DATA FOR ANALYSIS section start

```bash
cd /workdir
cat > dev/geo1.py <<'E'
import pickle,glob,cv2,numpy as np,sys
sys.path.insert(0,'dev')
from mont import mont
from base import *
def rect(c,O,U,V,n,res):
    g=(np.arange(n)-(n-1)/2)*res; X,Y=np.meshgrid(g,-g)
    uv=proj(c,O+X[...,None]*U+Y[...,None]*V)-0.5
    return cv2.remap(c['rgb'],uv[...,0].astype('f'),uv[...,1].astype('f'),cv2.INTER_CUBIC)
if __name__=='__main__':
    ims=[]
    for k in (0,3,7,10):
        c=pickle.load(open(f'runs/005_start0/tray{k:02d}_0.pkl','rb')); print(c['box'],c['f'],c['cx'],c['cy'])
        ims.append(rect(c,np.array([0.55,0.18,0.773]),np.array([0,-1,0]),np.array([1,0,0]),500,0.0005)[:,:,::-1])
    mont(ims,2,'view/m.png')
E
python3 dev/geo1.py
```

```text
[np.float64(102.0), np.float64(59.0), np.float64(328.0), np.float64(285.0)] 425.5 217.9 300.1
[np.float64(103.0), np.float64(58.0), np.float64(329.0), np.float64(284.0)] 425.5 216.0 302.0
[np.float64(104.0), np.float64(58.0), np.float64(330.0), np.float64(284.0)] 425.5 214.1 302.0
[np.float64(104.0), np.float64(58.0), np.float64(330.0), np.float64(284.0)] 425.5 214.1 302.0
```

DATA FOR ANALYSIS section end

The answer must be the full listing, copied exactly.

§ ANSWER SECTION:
```bash
cd /workdir
cat > dev/geo1.py <<'E'
import pickle,glob,cv2,numpy as np,sys
sys.path.insert(0,'dev')
from mont import mont
from base import *
def rect(c,O,U,V,n,res):
    g=(np.arange(n)-(n-1)/2)*res; X,Y=np.meshgrid(g,-g)
    uv=proj(c,O+X[...,None]*U+Y[...,None]*V)-0.5
    return cv2.remap(c['rgb'],uv[...,0].astype('f'),uv[...,1].astype('f'),cv2.INTER_CUBIC)
if __name__=='__main__':
    ims=[]
    for k in (0,3,7,10):
        c=pickle.load(open(f'runs/005_start0/tray{k:02d}_0.pkl','rb')); print(c['box'],c['f'],c['cx'],c['cy'])
        ims.append(rect(c,np.array([0.55,0.18,0.773]),np.array([0,-1,0]),np.array([1,0,0]),500,0.0005)[:,:,::-1])
    mont(ims,2,'view/m.png')
E
python3 dev/geo1.py
```

```text
[np.float64(102.0), np.float64(59.0), np.float64(328.0), np.float64(285.0)] 425.5 217.9 300.1
[np.float64(103.0), np.float64(58.0), np.float64(329.0), np.float64(284.0)] 425.5 216.0 302.0
[np.float64(104.0), np.float64(58.0), np.float64(330.0), np.float64(284.0)] 425.5 214.1 302.0
[np.float64(104.0), np.float64(58.0), np.float64(330.0), np.float64(284.0)] 425.5 214.1 302.0
```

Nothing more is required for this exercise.